Zonder een cursus politieke filosofie te gaan geven – men leze desgevallend het boek van prof Marin Terpstra (De democratische cultus) – kan gerust gesteld worden dat de apocalyptische politiek die deze klimaatspijbelaars achternalopen sowieso leidt tot vijandigheden. Niet enkel sympathie of gecharmeerde reacties bij dit puberale engagement, maar ook virulente haat wekken ze op. De bewuste desinformatie en verdachtmakingen wederzijds lijken als uit een ver verleden (de Koude Oorlog) opgedoken. Een groot deel van de beweringen van de klimaatspijbelaars zijn evenzeer fake news of desinformatie, maar de mainstream media ervaart deze als goedbedoelde acties en steunt ze actief. Leugentjes om bestwil of gewoon een beetje ongenuanceerd. Elke puber heeft immers het recht zijn eigen fouten mag maken. Dat is immers een leerproces. Zo word je volwassen, maar dit is geen Mei `68 waar geroepen wordt dat het verboden is te verbieden. Hier wordt opgeroepen tot censuur, verbieden om anders te denken… hier wordt de vrije meningsuiting aangevallen en bijna een gedachtenpolitie ingesteld. Broodroof voor wetenschappers die zich niet voegen, slechtere punten voor studenten die afwijkende stellingen innemen. Dit gaat veel verder dan blindelings sympathiek puberengagement verdedigen. Een ouderlijke reflex omdat trollen hen aanvallen op sociale media zonder daarbij de juiste kritische vragen te stellen betreft de motieven, de denkprocessen en de methodes zou ontzettend gevaarlijk kunnen uitdraaien.

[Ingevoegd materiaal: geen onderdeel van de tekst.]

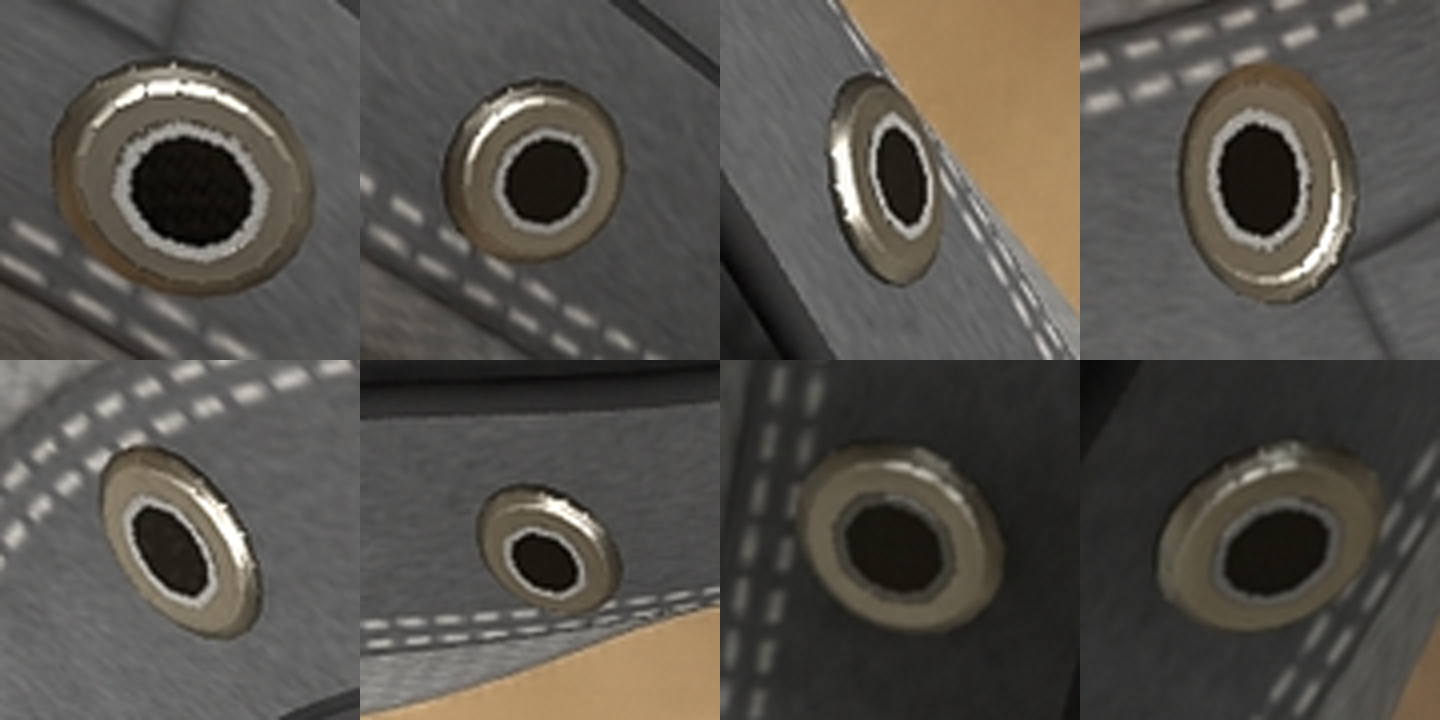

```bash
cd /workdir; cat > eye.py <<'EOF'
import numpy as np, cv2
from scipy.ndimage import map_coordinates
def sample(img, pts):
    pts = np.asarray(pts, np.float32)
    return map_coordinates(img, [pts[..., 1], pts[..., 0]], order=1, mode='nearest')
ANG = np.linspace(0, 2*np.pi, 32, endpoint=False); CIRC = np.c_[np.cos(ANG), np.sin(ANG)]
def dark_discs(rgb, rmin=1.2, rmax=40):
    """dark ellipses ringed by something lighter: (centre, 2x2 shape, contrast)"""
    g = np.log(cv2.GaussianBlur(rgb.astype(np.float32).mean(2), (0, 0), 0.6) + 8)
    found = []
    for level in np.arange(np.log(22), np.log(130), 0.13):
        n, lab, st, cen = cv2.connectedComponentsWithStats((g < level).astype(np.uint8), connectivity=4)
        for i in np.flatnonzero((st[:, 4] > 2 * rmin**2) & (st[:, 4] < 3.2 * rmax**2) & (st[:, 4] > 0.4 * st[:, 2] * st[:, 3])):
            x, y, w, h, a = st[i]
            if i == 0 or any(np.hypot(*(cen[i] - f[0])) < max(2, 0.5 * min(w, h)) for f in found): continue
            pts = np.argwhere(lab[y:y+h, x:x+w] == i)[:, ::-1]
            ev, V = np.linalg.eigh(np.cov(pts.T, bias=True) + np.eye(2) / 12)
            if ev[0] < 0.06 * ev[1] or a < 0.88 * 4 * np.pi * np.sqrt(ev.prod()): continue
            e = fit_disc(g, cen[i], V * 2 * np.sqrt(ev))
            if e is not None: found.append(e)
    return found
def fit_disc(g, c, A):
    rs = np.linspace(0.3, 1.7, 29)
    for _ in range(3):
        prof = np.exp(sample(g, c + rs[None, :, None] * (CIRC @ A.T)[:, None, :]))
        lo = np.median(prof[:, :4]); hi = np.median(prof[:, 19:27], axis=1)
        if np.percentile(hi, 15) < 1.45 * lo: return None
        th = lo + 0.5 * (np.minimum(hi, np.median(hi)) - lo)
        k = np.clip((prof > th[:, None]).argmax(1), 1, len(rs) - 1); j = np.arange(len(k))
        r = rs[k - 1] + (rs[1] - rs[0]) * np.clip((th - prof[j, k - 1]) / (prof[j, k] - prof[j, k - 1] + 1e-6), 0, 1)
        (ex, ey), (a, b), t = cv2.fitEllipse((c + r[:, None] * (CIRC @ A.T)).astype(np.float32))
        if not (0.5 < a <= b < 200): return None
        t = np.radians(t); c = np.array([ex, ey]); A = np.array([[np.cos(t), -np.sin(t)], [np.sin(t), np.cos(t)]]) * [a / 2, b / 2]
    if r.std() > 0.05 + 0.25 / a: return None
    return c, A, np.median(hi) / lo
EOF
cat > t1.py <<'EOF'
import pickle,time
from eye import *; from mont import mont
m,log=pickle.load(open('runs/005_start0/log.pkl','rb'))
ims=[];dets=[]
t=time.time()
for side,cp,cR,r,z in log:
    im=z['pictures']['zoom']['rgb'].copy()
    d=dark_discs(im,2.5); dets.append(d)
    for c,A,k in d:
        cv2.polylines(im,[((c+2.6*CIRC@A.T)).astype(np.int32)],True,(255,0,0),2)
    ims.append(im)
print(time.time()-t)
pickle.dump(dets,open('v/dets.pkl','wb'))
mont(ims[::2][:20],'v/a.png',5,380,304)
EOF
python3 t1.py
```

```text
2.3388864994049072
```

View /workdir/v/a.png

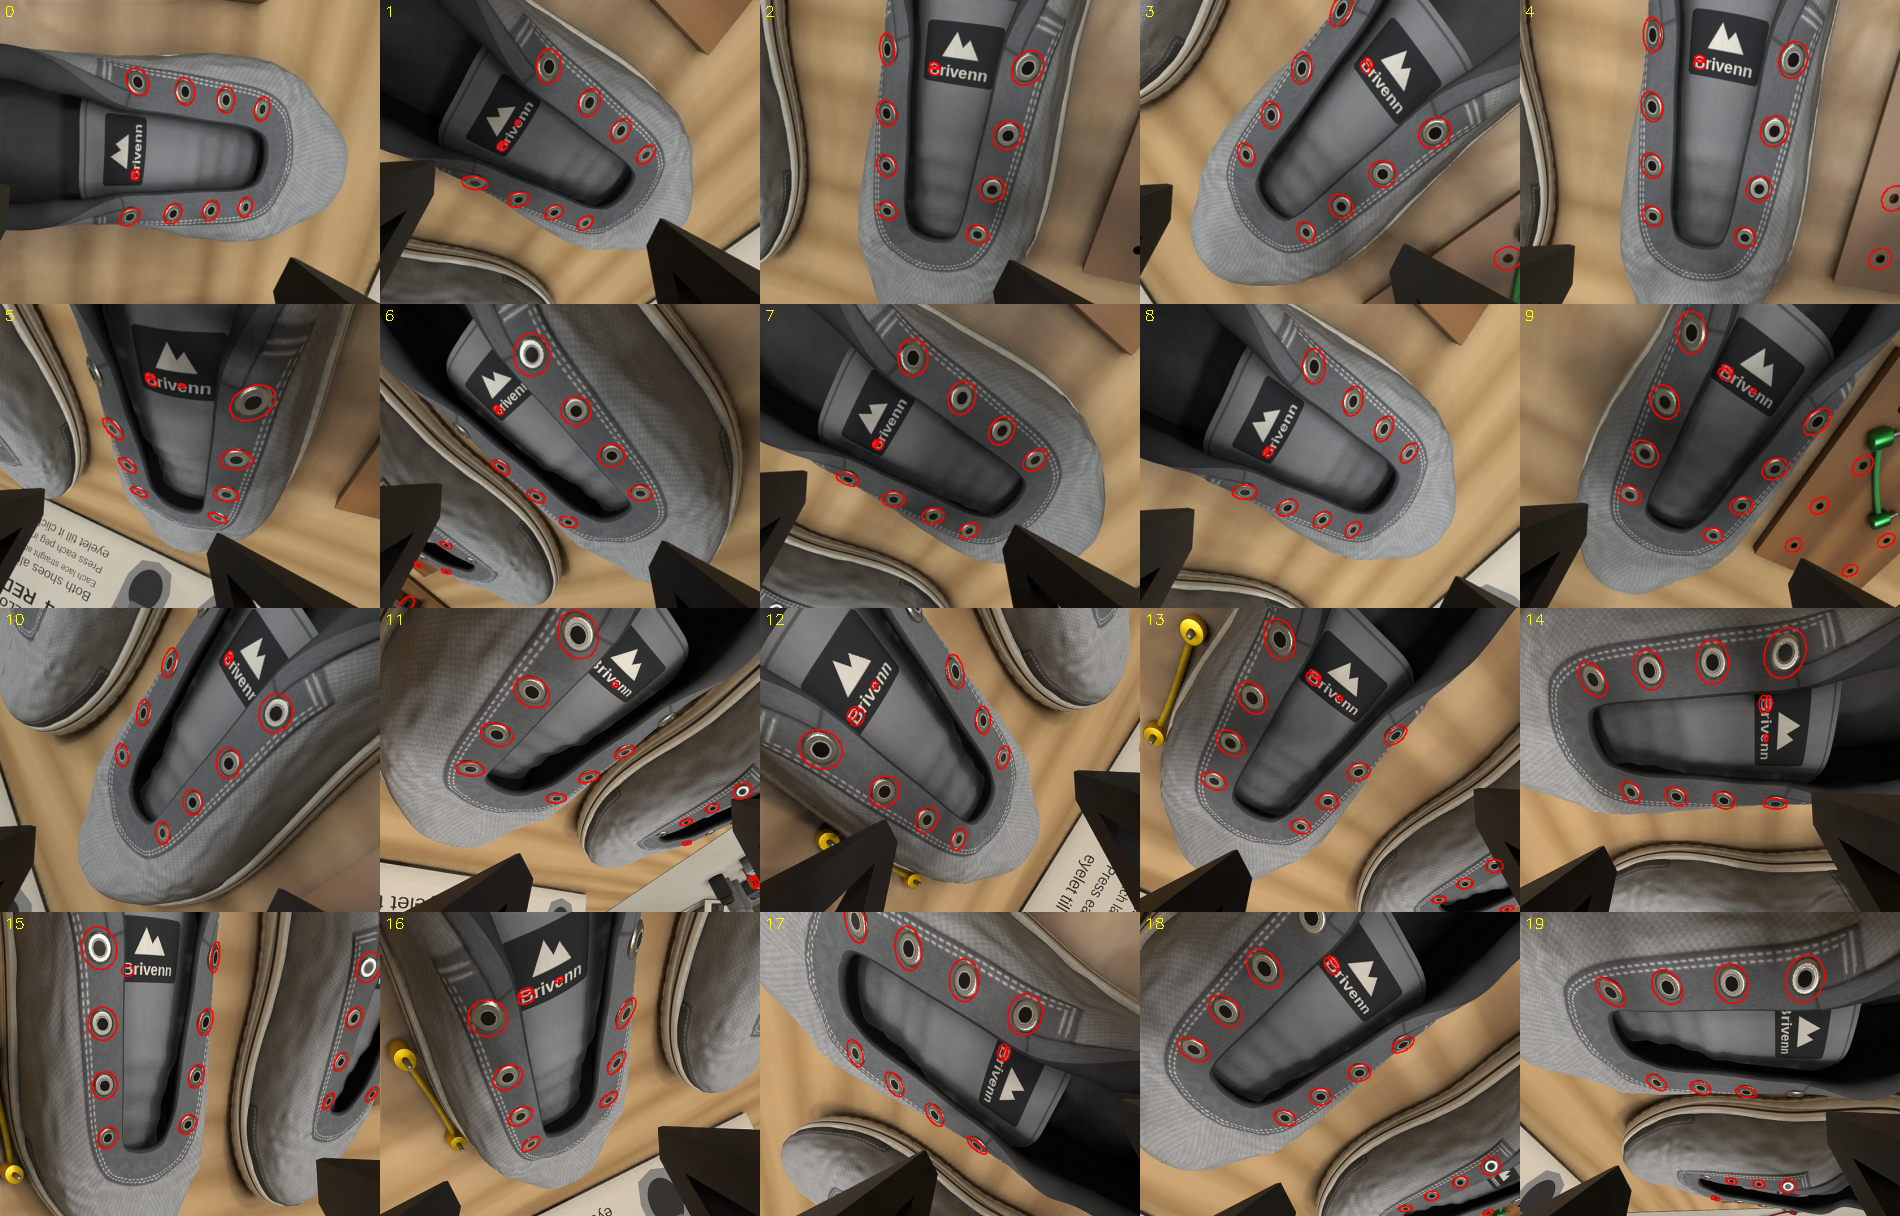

De dogmatische dweperij heeft niks vertederends. Ongetwijfeld zullen sociologische onderzoekers binnen enkele decennia in hun handen wrijven als ze de uitingen van alle actoren bestuderen.  Uitspraken als “We juichen het toe dat ze vragen om naar de wetenschap te luisteren en een klimaatbeleid op wetenschappelijke bevindingen te stoelen.” Klinken dan wel positief maar dat zei de Kerk in de 16de en 17de eeuw ook bij het officieel verbieden van het heliocentrisme. De wetenschappelijke bevindingen van de scholastici waren ook officiële wetenschappelijke inzichten en normen. Schedelmetingen en rassentheorie waren ooit ook ernstige officiële wetenschap. Over frenologie en astrologie kon de meerderheid en het politieke bestel met gerust hart zeggen: laten we daar nu eens goed naar luisteren. Wetenschap is geen kwestie van meerderheid versus minderheid van gelovigen die goed geluisterd hebben. Wetenschap is feitelijk, reproduceerbaar en bovenal wetenschap stelt zichzelf steeds in vraag. Wetenschap is oneindig en eindigt niet met een bepaalde consensus die politiek beslist werd. Maar wetenschap is nooit OFFICIEEL gesanctioneerd door de staat of de politiek.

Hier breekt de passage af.